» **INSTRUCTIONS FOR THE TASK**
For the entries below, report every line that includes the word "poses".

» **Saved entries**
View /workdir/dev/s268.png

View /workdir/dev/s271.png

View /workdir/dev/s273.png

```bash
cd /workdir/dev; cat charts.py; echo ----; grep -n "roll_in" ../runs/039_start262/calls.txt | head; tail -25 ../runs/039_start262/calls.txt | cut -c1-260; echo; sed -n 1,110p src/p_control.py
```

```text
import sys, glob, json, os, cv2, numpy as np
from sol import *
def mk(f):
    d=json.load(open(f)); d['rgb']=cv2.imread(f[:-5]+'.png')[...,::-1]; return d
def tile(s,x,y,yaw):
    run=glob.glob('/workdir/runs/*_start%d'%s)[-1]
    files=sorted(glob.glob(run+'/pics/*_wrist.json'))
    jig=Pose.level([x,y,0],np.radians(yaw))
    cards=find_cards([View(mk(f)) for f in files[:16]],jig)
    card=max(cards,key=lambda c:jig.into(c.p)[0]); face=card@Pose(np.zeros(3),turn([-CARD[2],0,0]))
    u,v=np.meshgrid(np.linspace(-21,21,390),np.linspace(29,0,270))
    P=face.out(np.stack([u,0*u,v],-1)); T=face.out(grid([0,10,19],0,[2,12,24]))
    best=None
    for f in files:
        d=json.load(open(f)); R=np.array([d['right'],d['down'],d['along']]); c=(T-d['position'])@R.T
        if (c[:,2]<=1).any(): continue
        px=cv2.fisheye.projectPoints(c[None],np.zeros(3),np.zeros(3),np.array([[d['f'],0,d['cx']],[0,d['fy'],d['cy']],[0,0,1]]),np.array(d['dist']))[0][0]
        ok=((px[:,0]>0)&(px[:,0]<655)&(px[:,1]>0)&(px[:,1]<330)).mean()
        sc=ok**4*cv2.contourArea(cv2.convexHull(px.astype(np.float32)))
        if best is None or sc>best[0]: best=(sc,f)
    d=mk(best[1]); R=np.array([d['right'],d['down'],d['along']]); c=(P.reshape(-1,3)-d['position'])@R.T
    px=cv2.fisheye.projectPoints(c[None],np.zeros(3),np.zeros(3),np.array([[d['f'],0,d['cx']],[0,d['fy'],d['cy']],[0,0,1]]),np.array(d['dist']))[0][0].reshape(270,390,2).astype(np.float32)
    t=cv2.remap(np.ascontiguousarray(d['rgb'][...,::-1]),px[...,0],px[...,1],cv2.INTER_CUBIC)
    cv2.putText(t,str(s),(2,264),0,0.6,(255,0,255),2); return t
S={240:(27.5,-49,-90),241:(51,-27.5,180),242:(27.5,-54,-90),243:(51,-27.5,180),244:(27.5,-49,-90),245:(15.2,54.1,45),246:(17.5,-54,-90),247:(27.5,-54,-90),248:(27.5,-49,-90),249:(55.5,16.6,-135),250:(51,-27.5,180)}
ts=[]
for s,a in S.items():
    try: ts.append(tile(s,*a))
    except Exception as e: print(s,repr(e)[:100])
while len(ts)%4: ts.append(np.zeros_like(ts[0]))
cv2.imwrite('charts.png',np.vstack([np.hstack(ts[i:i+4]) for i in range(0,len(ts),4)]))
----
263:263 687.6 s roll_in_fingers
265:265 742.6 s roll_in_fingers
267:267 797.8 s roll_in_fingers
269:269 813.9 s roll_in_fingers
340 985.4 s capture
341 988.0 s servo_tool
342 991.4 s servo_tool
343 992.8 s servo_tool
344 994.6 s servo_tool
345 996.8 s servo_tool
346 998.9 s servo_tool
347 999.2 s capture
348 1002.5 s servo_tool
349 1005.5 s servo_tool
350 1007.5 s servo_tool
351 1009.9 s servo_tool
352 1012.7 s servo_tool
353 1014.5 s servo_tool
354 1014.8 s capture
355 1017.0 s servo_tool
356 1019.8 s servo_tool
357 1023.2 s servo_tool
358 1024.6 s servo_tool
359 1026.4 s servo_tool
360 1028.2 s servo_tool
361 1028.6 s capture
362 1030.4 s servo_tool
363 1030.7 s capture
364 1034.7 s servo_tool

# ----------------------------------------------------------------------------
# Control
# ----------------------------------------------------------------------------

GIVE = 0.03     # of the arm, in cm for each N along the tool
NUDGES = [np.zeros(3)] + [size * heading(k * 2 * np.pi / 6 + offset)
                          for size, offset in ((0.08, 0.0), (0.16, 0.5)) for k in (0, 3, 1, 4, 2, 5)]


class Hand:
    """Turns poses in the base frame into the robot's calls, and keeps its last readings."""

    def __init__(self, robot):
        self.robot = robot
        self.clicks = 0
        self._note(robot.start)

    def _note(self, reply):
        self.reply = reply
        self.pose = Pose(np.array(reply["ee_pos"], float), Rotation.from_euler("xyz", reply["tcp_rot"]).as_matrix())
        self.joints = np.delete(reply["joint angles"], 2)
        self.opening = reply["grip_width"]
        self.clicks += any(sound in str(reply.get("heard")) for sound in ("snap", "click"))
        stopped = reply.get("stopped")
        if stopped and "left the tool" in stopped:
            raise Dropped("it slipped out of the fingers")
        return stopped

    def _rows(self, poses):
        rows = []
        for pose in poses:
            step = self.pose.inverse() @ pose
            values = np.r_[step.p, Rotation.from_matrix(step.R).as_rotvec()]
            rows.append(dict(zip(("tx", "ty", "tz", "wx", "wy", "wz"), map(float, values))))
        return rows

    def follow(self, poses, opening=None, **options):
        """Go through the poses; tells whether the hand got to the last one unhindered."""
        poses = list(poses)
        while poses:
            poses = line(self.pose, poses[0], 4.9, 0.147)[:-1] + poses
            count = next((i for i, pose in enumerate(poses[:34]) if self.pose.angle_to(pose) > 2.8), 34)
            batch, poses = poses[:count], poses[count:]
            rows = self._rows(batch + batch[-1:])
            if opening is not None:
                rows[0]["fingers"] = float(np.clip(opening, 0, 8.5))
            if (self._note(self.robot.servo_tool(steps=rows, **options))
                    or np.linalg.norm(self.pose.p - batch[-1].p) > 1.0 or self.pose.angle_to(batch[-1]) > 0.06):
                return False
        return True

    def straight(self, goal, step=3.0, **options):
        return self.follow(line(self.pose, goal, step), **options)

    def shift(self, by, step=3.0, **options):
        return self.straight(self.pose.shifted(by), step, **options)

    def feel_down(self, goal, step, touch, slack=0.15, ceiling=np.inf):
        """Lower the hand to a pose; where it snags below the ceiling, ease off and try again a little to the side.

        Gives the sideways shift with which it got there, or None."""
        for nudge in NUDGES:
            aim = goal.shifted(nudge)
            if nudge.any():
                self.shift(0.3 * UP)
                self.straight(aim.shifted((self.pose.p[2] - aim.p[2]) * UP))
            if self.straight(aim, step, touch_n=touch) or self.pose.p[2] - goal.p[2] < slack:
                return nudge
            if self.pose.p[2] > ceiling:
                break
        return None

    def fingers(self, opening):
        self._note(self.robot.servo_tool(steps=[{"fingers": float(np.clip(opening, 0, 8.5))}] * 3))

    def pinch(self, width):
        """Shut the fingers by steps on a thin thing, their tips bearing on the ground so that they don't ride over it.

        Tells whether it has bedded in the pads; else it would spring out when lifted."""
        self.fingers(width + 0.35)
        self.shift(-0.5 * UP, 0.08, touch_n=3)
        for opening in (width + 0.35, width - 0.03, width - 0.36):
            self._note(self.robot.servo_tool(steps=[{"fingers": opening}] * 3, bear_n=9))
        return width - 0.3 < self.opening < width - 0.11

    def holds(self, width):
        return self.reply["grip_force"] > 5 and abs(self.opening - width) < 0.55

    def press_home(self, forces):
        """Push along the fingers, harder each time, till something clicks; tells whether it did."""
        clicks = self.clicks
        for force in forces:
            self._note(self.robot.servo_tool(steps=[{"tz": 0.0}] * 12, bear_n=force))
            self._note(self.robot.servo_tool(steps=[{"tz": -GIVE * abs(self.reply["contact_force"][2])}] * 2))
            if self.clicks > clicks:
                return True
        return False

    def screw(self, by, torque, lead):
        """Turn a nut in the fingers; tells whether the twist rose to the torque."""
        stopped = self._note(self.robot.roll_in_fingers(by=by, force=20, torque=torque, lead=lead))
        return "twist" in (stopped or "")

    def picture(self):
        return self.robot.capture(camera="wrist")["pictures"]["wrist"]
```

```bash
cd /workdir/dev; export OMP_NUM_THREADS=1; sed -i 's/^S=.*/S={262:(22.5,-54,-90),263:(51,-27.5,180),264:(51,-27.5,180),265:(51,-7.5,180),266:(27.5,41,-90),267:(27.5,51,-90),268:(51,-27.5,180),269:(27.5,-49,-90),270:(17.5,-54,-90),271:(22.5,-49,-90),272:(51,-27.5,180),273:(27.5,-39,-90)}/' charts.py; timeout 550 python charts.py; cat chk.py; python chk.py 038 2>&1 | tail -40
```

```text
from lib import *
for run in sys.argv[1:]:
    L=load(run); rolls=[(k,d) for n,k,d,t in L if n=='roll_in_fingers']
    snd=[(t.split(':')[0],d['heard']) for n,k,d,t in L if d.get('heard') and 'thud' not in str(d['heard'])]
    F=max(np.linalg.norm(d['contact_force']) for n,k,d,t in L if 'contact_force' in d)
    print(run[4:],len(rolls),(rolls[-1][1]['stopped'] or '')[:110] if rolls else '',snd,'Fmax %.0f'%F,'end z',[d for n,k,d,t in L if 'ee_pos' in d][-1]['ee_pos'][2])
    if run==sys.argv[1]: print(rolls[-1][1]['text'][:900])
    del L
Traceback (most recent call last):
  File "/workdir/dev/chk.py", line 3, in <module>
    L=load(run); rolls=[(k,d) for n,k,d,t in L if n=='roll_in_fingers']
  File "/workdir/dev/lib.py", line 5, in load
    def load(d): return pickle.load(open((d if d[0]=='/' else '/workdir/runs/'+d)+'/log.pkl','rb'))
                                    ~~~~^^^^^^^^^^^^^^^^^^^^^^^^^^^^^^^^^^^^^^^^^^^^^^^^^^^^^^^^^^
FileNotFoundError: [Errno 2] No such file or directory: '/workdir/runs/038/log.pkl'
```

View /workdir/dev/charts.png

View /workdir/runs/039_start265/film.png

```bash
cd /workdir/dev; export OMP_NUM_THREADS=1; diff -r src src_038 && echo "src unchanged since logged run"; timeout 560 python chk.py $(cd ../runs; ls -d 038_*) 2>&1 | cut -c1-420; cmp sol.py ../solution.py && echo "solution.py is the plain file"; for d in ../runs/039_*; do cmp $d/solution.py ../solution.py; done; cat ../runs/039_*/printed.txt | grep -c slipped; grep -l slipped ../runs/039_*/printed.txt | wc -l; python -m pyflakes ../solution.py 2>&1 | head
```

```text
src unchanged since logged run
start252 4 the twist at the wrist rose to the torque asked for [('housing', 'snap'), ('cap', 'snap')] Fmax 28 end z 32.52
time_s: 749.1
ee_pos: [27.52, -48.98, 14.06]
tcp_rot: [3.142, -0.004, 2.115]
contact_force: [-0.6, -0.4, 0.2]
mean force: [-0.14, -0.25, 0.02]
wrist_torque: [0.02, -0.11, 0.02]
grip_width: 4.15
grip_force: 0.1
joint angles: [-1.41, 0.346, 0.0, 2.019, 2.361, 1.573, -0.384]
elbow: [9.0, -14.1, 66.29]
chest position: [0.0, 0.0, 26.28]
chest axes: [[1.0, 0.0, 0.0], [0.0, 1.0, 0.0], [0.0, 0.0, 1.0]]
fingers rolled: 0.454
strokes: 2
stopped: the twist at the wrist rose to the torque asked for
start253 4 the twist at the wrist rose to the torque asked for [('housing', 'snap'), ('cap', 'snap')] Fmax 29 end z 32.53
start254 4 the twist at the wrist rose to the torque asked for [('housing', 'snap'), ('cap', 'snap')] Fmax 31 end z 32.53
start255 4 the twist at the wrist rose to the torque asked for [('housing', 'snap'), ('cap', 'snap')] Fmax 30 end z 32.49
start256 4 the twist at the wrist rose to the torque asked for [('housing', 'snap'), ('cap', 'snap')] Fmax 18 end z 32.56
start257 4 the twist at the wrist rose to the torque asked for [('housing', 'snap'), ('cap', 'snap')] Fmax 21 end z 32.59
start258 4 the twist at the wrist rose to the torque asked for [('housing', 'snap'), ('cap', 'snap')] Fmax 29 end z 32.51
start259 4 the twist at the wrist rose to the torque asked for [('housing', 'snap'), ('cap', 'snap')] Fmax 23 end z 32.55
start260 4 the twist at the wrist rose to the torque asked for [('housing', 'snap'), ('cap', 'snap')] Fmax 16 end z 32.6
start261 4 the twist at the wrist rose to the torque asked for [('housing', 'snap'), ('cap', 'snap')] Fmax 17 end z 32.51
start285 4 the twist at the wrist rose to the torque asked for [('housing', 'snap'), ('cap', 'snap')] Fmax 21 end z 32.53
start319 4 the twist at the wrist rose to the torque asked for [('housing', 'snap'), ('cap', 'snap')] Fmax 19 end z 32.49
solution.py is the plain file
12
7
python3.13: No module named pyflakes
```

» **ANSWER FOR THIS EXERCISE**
    """Turns poses in the base frame into the robot's calls, and keeps its last readings."""
    def _rows(self, poses):
        for pose in poses:
    def follow(self, poses, opening=None, **options):
        """Go through the poses; tells whether the hand got to the last one unhindered."""
        poses = list(poses)
        while poses:
            poses = line(self.pose, poses[0], 4.9, 0.147)[:-1] + poses
            count = next((i for i, pose in enumerate(poses[:34]) if self.pose.angle_to(pose) > 2.8), 34)
            batch, poses = poses[:count], poses[count:]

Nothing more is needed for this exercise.